Thanks! Yes, a weapon-mounted light, is one option I do have. I already use 180-grain ammo, originally because its point of impact better matches my SIG's point of aim, but its less-snappy recoil is a bonus. There is no prohibition on weighted base plates, so once I settle on the pistol I will be using for a while, I will probably buy some.

jbglock
09-30-2012, 20:15
I don't know. The gun is actually the part below the slide with the serial number. I've made changes to my off duty piece since qualifying it and their is no issue as we have no official policy. Unofficial is we can do anything to any weapon as long as it is owned by us. Changes to city owned weapons require prior armorer approval. Maybe your department has no policy also.
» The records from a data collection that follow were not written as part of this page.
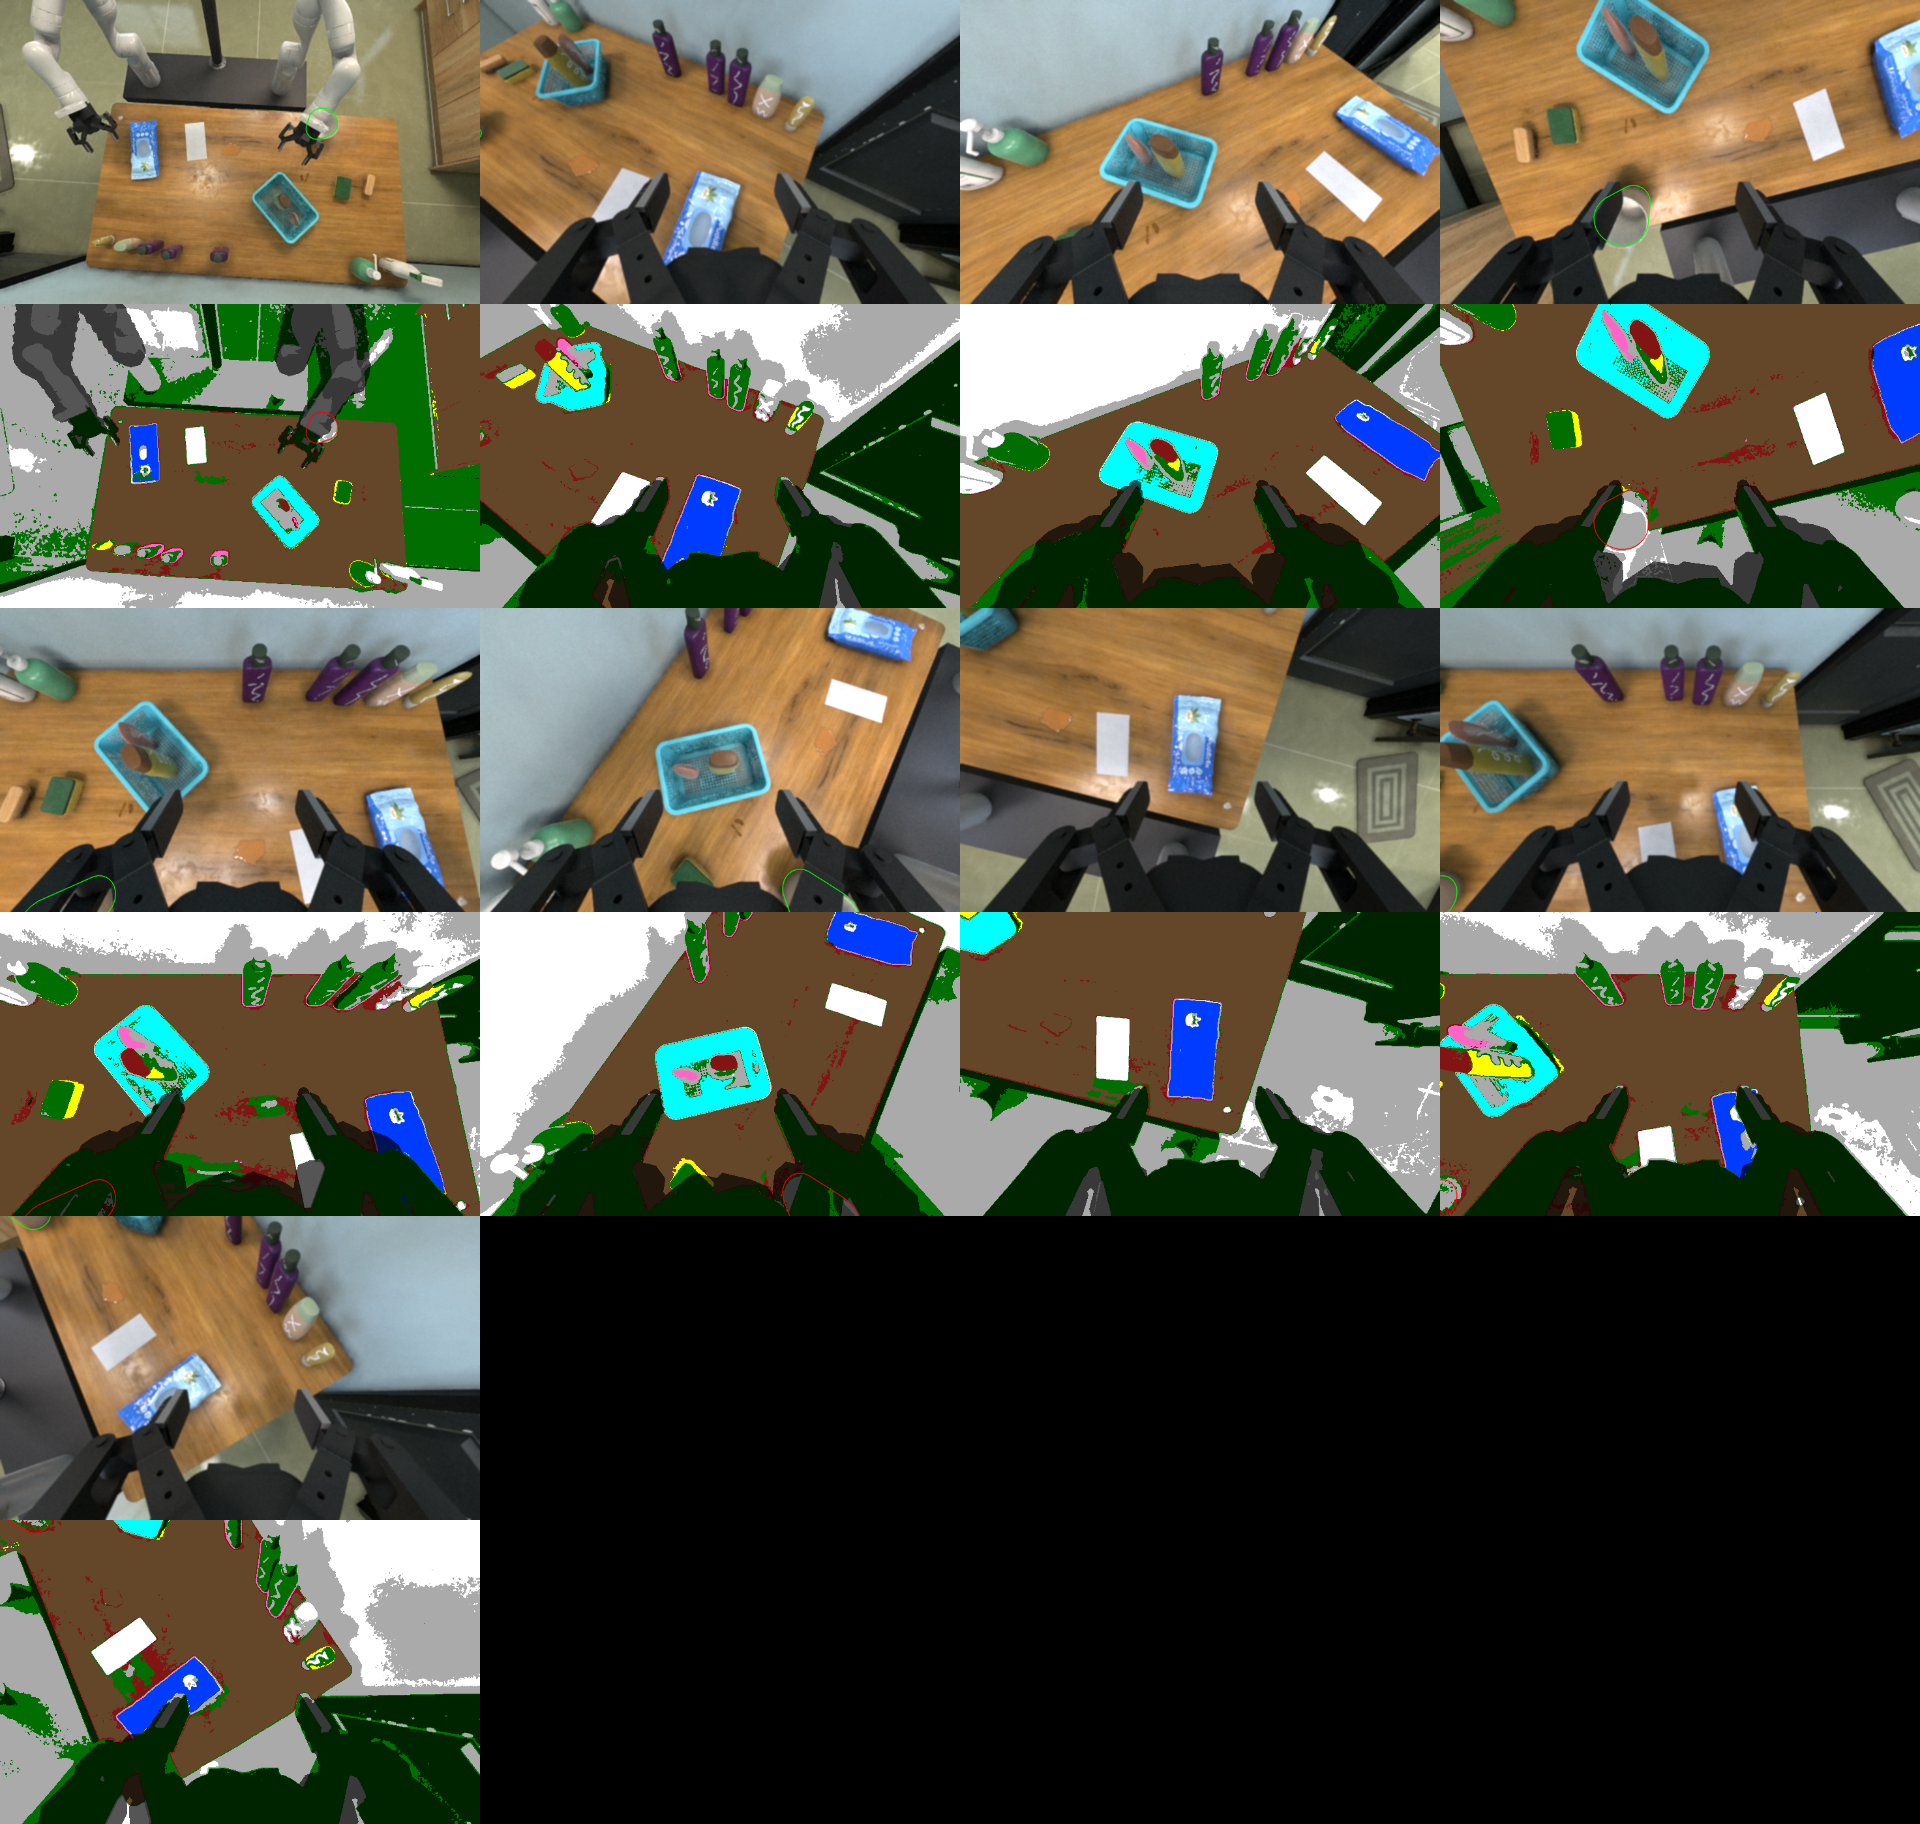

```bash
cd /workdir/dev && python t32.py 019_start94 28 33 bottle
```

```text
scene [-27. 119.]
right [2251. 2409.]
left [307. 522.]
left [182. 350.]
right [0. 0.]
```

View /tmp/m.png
It's not like you will be changing the caliber or load from what you qualified with or is approved right? :)

Rex G
09-30-2012, 20:22
Arc Angel, thanks for the information on compensators. That might be an option, if I can find one compatible with our duty holsters. I am afraid my hands are too small to accommodate a Glock with a Handall on it.

English, thanks for mentioning a longer barrel with porting. That is an option.

F106 Fan, a P226 is certainly possible, especially if I can find a heavier P226ST in .40, but that is certainly a very costly option. Thanks, however, for mentioning it.

Thanks to all who have responded!

Arc Angel
09-30-2012, 20:55
Arc Angel, thanks for the information on compensators. That might be an option, if I can find one compatible with our duty holsters. I am afraid my hands are too small to accommodate a Glock with a Handall on it. ......

You're welcome! This is what I use; it's a muzzle-ported, and NOT a slide-ported, or compensated barrel - OK. It's just my opinion, of course, but I think Glock's barrel and slide porting system (Which, for some reason, the factory calls, 'compensated') absolutely stinks. All the (legitimate) complaints you hear about ported pistols apply, most appropriately, to slide AND barrel ported pistols.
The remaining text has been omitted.